3.3. Tracer Correlation (TC)
- The detection system must be securely installed on a mobile platform, with a sampling port facing the ambient air.
- It must include sensors capable of measuring individual VOC species or the sum of different VOC species to be estimated (e.g., alkanes, alkenes, alcohols, or aromatics) and, simultaneously, one or more tracer gas species.
- It must measure the tracer gas with a detection limit below 10 μg/m3, and for the source gas, above 20 μg/m3, while the vehicle is in motion.
- It must be able to conduct sampling for approximately 10 min, with a data detection frequency below 10 s.
- It must display real-time data on tracer gas and VOC concentrations, as well as the position of the mobile system on the map.
- It must include a tracer gas release device capable of maintaining a mass flow rate between 0.1 kg/h and 10 kg/h.
- It is a well-established technique, particularly when the source is isolated and the aim is to measure or verify the mass flow rate emitted.
- With a known release from a particular source, there are no significant issues attributable to the upwind contributions with respect the emission source.
- Various tracers are available, sometimes identifiable in the emission itself given the composition of the plume.
- The technique is relatively low-cost, defined mainly by the placement of the controlled release system for the tracer rather than the instruments used to detect ground concentrations (Photoionization Detector, i.e., PID, or Flame Ionization Detector, i.e., FID).
- The potential source must be known for the placement of the controlled release system for the tracer.
- Significant calculation errors in the evaluation of the emission flow are possible, particularly due to the definition of the wind speed profile, especially near the source, where the flow is very complex.
- The tracer must be compatible with worker health and the site’s production.

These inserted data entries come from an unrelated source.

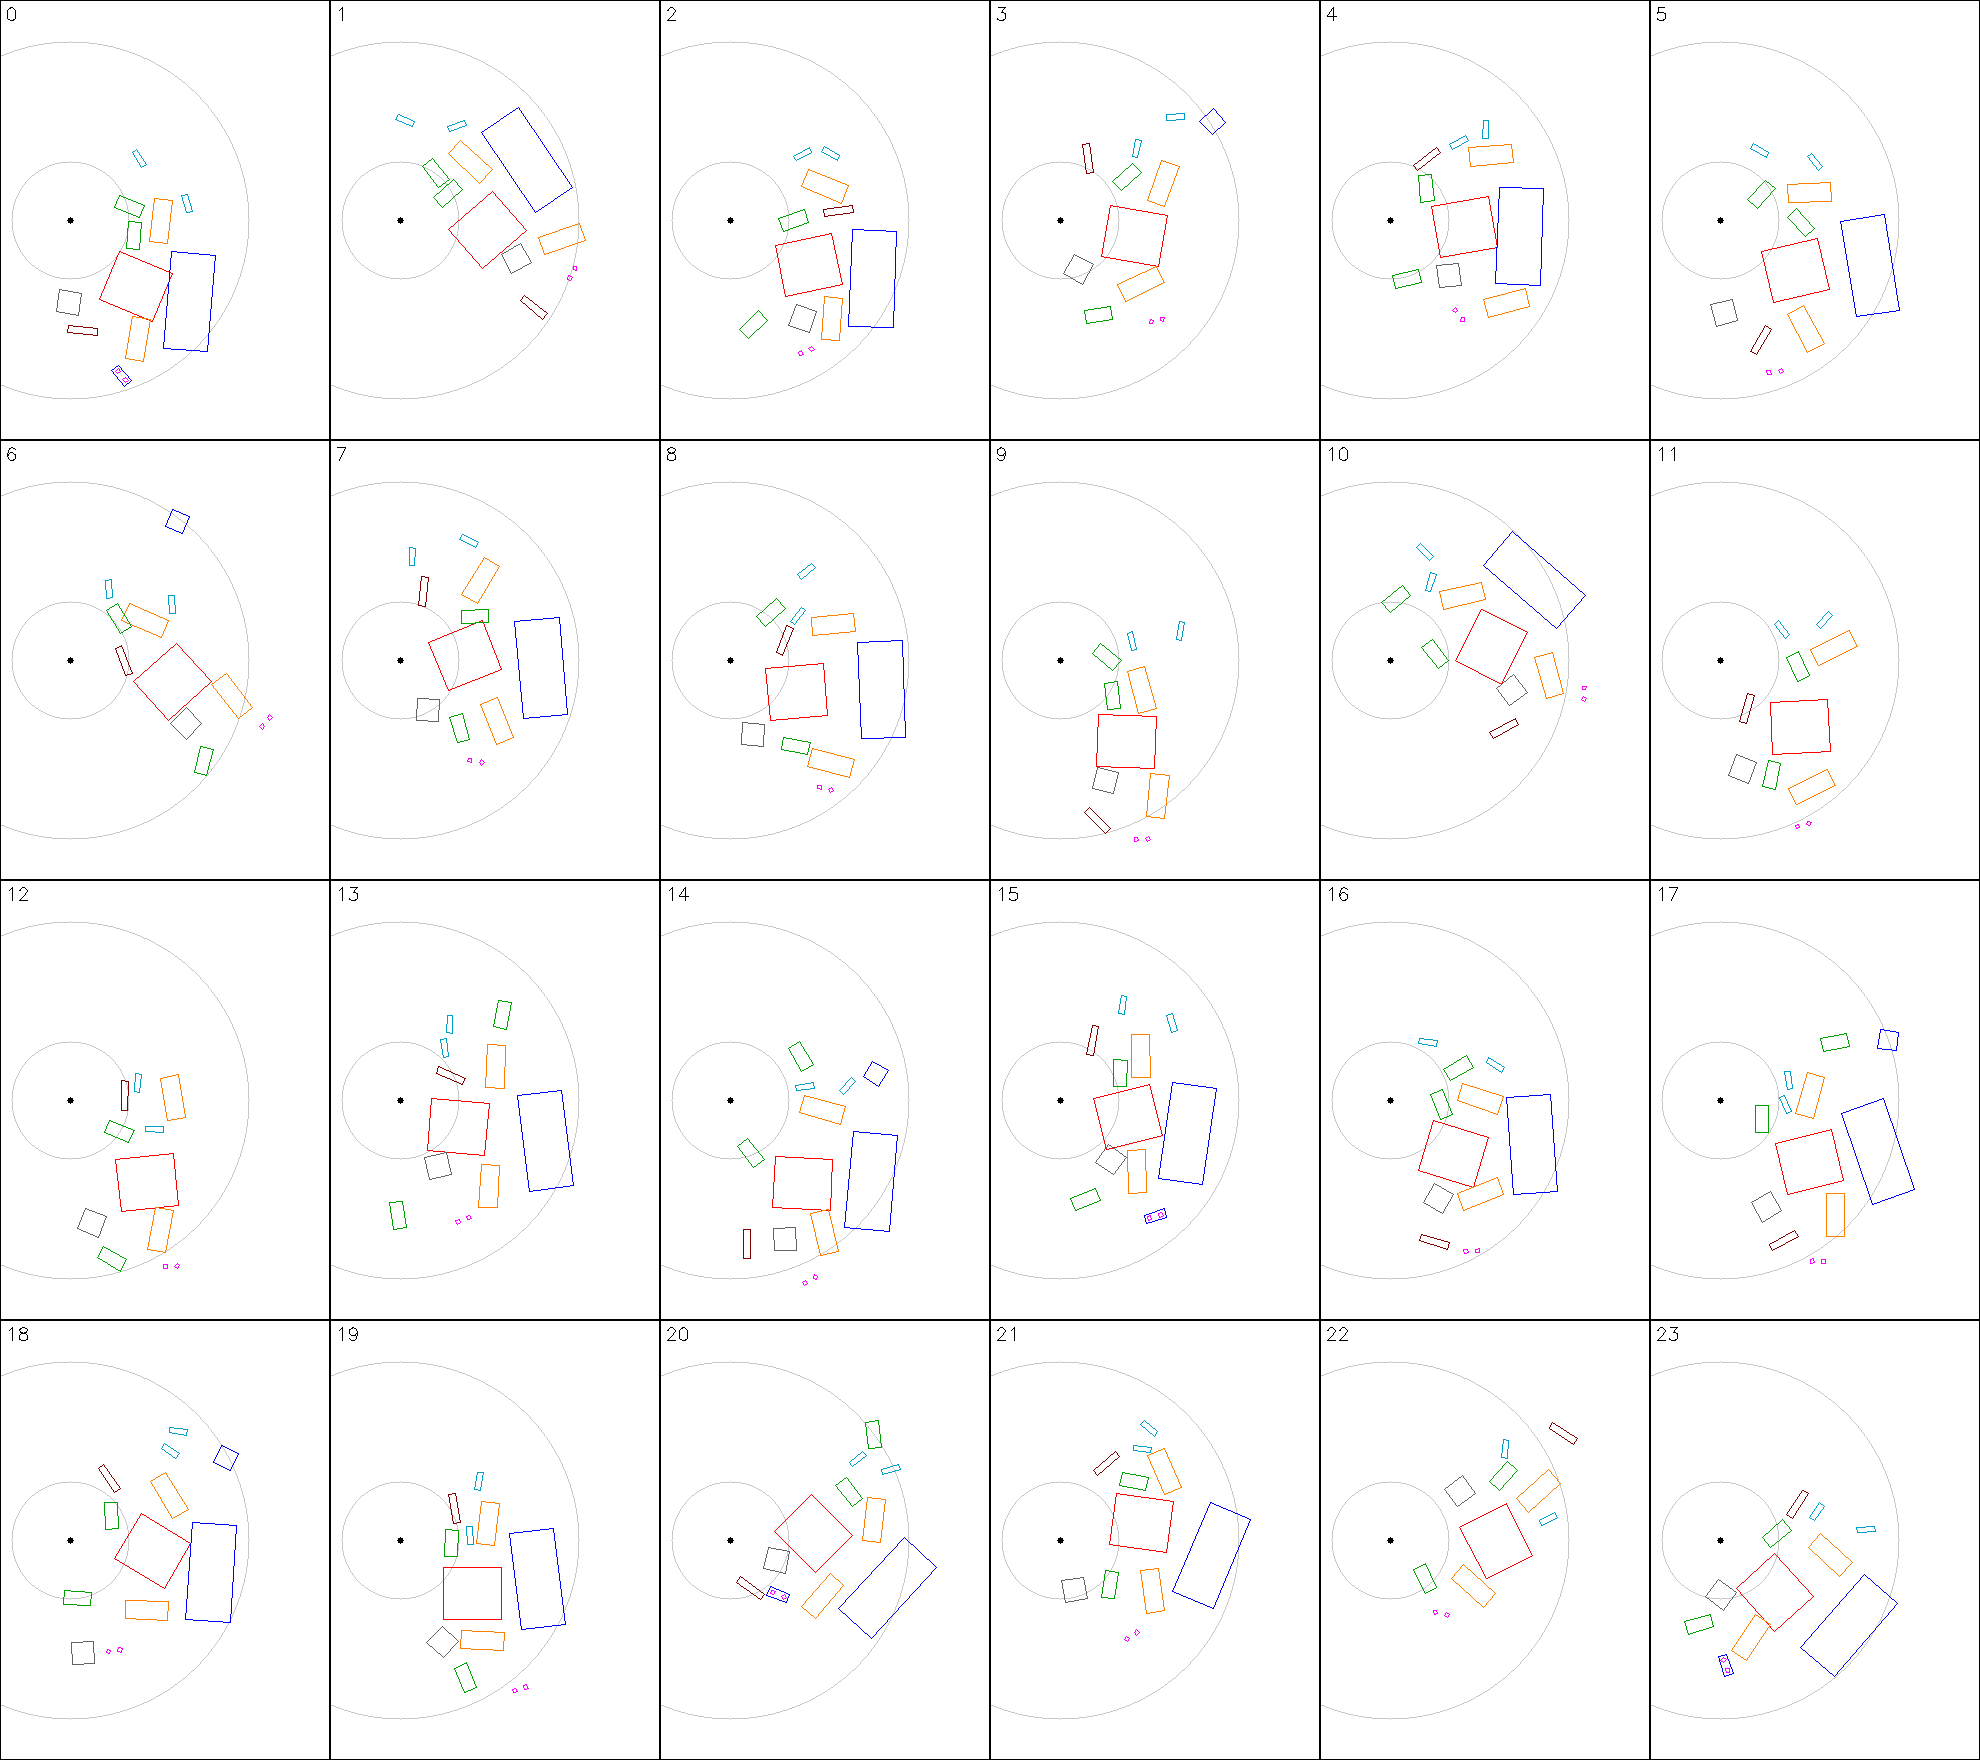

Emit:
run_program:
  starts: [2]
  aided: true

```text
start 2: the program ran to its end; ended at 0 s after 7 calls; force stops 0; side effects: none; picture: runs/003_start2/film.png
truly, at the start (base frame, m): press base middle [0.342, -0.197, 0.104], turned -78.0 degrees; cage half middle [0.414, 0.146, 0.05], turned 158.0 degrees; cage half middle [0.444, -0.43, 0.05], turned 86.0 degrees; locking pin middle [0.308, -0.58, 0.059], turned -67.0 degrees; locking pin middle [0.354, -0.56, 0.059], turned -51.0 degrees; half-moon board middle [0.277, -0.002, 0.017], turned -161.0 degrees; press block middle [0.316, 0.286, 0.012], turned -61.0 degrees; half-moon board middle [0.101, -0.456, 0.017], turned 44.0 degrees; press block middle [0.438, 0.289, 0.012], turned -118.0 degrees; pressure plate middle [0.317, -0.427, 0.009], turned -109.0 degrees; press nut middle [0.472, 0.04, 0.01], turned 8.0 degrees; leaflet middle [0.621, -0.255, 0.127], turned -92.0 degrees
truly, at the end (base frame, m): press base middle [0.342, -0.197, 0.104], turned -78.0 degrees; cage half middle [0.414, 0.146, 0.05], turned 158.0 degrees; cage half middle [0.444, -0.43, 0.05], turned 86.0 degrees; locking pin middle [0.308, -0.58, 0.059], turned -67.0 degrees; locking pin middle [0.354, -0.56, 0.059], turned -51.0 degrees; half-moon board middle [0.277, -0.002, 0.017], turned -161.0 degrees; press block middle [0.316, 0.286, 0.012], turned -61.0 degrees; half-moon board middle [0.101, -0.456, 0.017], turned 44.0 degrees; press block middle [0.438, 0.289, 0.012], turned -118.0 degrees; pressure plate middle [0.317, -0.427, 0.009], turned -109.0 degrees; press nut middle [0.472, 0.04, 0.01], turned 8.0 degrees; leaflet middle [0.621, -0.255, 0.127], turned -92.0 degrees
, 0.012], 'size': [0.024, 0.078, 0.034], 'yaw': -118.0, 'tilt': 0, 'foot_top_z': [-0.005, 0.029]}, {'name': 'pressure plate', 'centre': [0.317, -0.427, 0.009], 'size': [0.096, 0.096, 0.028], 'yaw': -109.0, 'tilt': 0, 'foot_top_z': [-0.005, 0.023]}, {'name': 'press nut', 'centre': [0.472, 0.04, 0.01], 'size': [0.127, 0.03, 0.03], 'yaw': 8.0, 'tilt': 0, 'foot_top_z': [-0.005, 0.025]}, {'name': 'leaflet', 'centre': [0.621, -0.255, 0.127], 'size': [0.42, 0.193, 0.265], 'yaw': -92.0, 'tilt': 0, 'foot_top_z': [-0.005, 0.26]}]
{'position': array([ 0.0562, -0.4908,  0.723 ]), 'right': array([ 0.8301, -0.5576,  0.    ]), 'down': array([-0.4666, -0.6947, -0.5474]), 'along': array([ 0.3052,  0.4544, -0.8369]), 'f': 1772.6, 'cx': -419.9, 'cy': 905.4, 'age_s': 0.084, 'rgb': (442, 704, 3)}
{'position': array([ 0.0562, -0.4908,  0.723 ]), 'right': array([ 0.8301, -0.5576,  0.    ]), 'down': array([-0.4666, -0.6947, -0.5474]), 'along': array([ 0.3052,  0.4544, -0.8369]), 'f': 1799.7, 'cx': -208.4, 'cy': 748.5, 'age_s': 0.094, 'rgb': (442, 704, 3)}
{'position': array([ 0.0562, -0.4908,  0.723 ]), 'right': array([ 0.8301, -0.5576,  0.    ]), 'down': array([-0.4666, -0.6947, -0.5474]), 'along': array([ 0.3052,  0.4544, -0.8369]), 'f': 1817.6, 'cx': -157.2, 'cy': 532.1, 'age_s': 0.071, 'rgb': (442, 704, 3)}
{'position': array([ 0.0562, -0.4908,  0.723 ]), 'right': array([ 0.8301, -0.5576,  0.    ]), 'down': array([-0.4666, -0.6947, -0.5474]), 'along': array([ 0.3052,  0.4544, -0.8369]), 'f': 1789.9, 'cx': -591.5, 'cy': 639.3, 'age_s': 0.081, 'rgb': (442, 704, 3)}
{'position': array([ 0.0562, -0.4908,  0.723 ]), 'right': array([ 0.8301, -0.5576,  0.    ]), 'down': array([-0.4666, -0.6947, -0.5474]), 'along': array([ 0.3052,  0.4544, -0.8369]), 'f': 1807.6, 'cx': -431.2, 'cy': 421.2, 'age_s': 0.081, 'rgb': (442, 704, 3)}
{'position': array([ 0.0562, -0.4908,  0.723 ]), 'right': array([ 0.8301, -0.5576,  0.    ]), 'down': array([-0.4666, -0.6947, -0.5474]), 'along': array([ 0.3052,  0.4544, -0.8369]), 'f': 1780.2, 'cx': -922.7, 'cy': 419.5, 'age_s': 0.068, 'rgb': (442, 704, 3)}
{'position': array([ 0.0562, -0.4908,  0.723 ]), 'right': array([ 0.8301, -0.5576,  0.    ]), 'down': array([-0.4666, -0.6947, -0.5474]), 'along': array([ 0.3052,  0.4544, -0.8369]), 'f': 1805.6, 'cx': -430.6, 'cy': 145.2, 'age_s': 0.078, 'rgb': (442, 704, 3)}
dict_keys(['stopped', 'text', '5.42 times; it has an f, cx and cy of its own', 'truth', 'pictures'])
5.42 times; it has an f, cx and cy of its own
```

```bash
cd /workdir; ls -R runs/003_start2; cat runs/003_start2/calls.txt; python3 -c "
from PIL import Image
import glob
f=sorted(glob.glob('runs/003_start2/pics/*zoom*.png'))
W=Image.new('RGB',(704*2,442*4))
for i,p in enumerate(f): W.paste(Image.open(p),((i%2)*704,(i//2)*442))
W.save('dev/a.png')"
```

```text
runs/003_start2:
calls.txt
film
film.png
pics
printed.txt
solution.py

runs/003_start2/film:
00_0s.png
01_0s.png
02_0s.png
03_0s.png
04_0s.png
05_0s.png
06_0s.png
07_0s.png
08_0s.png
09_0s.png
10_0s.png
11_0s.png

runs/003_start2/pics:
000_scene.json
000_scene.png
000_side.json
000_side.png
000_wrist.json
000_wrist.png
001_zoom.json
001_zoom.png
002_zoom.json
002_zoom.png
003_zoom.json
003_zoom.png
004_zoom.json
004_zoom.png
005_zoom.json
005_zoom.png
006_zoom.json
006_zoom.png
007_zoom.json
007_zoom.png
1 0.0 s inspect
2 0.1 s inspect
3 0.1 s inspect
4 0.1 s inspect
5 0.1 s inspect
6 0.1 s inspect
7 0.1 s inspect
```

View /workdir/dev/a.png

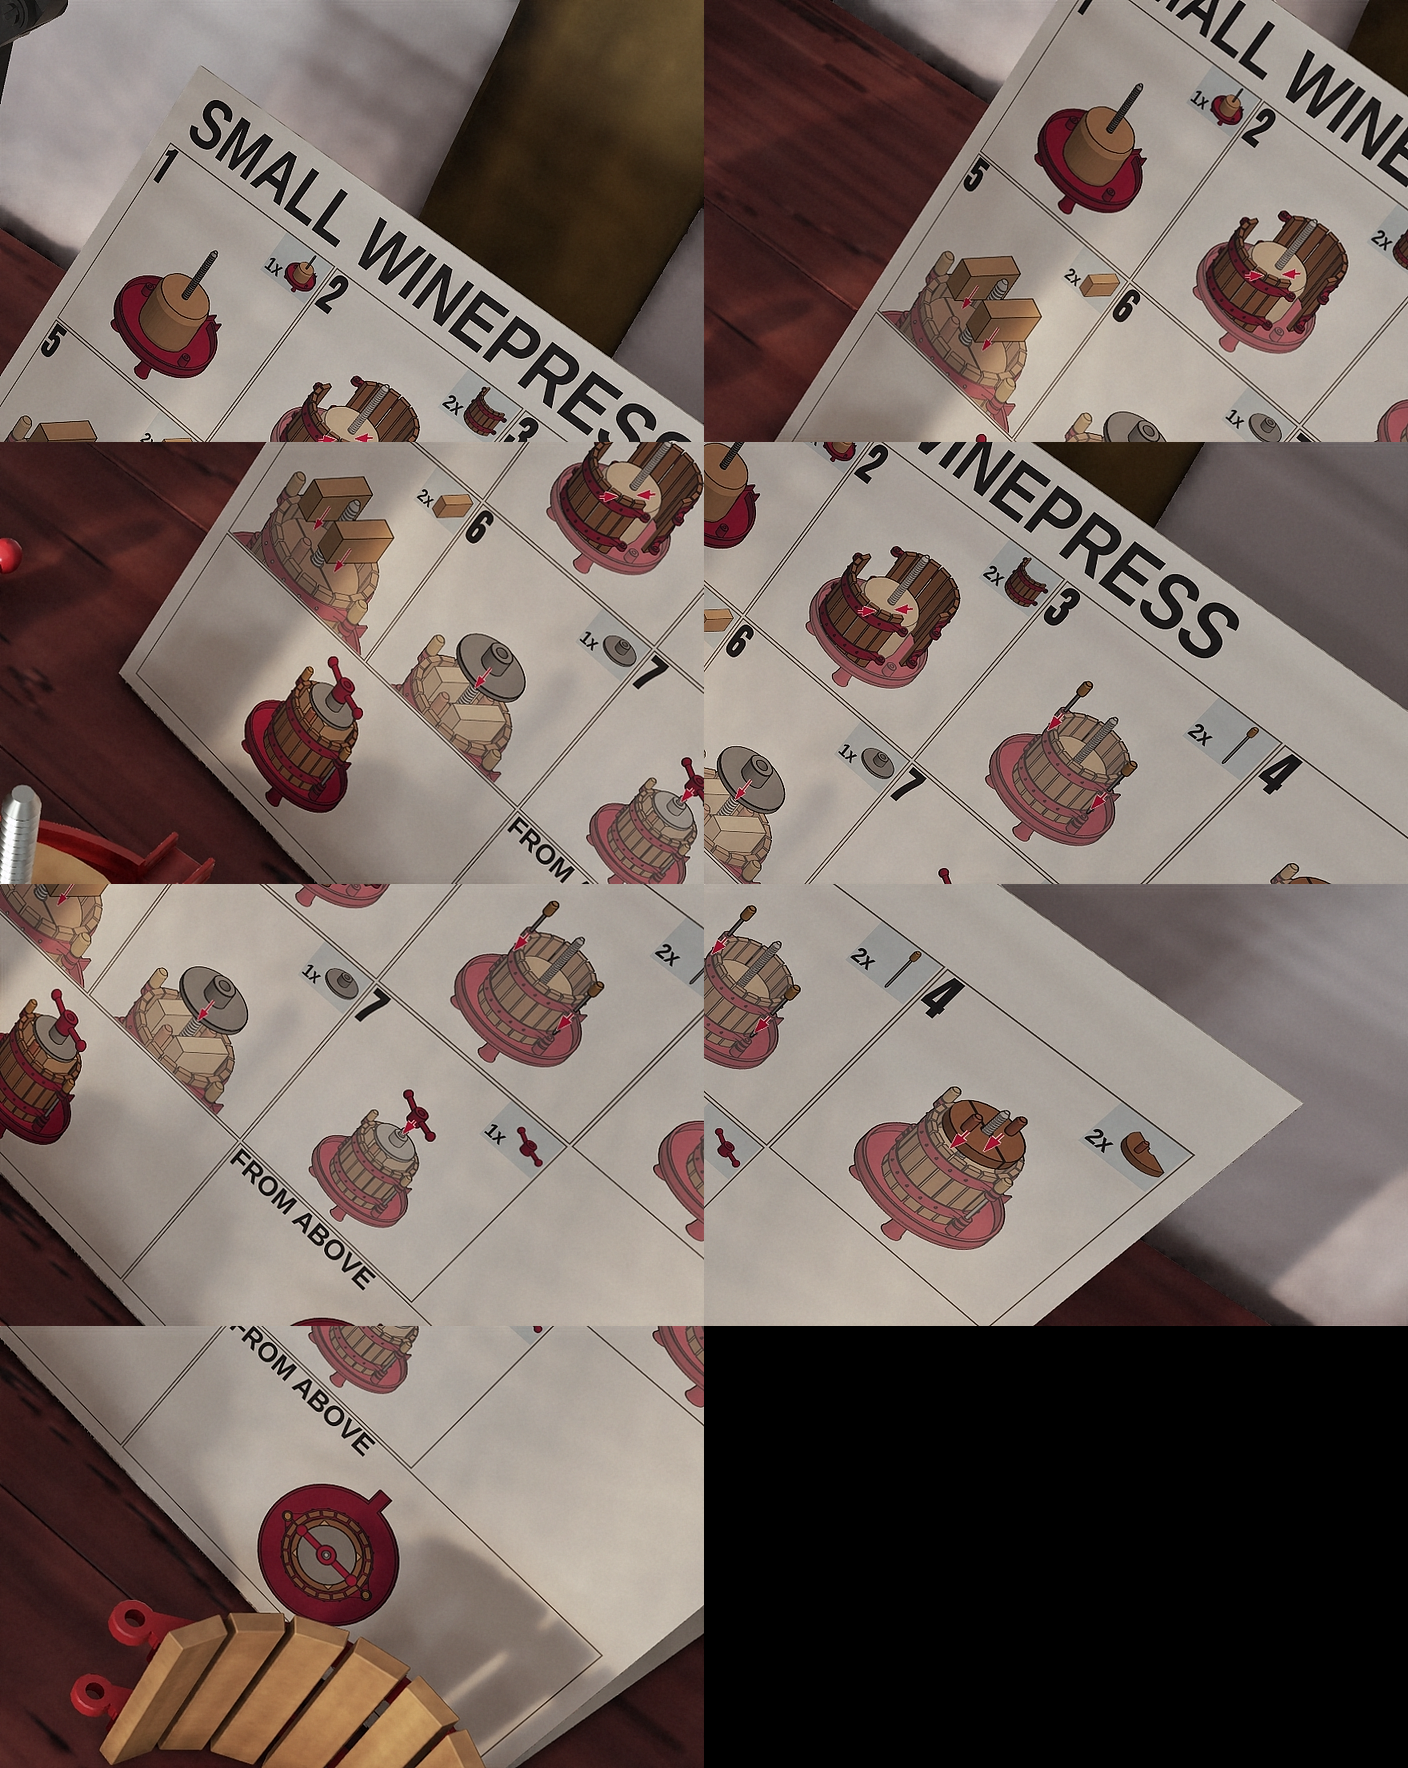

For accurate measurement, normal plant operation must be ensured.
- The technique is not suitable for chimneys or high-altitude sources, given the difficulty of evaluating ground concentrations of the tracer near the source.
- It is impossible to demonstrate the hypothesis underlying the method, i.e., the tracer follows the same advection and turbulent dispersion as the source gas.
3.4. Optical Gas Imaging (OGI)
- Recording emissions from variable sources for at least 20 s or as long as necessary to detect variability.
- Possibly acquire a video to capture the entire plume and surrounding context.
- Creating a visible image (non-IR) of the emission source.
- It requires high VOC concentrations and an appropriate background for plume visualization; it may not effectively detect very diluted emissions or sources subject to rapid dispersion.
- It cannot detect emissions from large equipment or plant sections due to plume dilution.
- Emission quantification is theoretically impossible with OGI, which only provides a qualitative assessment of potential emission sources.
- Experience shows that a team of two people using an OGI camera can typically inspect about 2000 equipment components per day. This performance is primarily influenced by the time needed to tag components identified as leaks for repair, as the camera operator must relay the location to the assistant. Conventional sniffing techniques, i.e., using PID/FID, are about four times slower (i.e., approximately 500 equipment components can be checked per day).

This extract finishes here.